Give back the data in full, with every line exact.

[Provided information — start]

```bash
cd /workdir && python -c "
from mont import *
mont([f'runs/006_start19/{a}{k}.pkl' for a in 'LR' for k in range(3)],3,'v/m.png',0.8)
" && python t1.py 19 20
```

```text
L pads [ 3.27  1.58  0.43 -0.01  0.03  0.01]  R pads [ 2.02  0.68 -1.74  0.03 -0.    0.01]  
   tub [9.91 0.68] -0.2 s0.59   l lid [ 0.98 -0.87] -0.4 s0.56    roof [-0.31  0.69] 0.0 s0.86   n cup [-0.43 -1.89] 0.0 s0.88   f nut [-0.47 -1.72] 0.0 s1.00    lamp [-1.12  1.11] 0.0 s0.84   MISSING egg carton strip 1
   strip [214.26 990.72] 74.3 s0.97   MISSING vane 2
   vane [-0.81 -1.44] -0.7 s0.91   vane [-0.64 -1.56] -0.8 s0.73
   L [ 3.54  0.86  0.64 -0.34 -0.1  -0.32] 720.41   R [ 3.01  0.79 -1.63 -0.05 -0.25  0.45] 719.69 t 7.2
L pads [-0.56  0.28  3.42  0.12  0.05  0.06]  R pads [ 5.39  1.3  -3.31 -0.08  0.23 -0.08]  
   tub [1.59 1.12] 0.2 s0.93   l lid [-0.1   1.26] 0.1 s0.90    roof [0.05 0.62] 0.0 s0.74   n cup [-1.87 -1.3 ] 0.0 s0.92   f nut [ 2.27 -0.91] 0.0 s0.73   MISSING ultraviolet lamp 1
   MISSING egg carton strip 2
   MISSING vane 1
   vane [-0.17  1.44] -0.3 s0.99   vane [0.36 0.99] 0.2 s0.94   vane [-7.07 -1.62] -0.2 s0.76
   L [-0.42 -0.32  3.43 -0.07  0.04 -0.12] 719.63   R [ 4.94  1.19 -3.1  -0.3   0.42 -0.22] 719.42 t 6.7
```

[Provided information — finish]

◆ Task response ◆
```bash
cd /workdir && python -c "
from mont import *
mont([f'runs/006_start19/{a}{k}.pkl' for a in 'LR' for k in range(3)],3,'v/m.png',0.8)
" && python t1.py 19 20
```

```text
L pads [ 3.27  1.58  0.43 -0.01  0.03  0.01]  R pads [ 2.02  0.68 -1.74  0.03 -0.    0.01]  
   tub [9.91 0.68] -0.2 s0.59   l lid [ 0.98 -0.87] -0.4 s0.56    roof [-0.31  0.69] 0.0 s0.86   n cup [-0.43 -1.89] 0.0 s0.88   f nut [-0.47 -1.72] 0.0 s1.00    lamp [-1.12  1.11] 0.0 s0.84   MISSING egg carton strip 1
   strip [214.26 990.72] 74.3 s0.97   MISSING vane 2
   vane [-0.81 -1.44] -0.7 s0.91   vane [-0.64 -1.56] -0.8 s0.73
   L [ 3.54  0.86  0.64 -0.34 -0.1  -0.32] 720.41   R [ 3.01  0.79 -1.63 -0.05 -0.25  0.45] 719.69 t 7.2
L pads [-0.56  0.28  3.42  0.12  0.05  0.06]  R pads [ 5.39  1.3  -3.31 -0.08  0.23 -0.08]  
   tub [1.59 1.12] 0.2 s0.93   l lid [-0.1   1.26] 0.1 s0.90    roof [0.05 0.62] 0.0 s0.74   n cup [-1.87 -1.3 ] 0.0 s0.92   f nut [ 2.27 -0.91] 0.0 s0.73   MISSING ultraviolet lamp 1
   MISSING egg carton strip 2
   MISSING vane 1
   vane [-0.17  1.44] -0.3 s0.99   vane [0.36 0.99] 0.2 s0.94   vane [-7.07 -1.62] -0.2 s0.76
   L [-0.42 -0.32  3.43 -0.07  0.04 -0.12] 719.63   R [ 4.94  1.19 -3.1  -0.3   0.42 -0.22] 719.42 t 6.7
```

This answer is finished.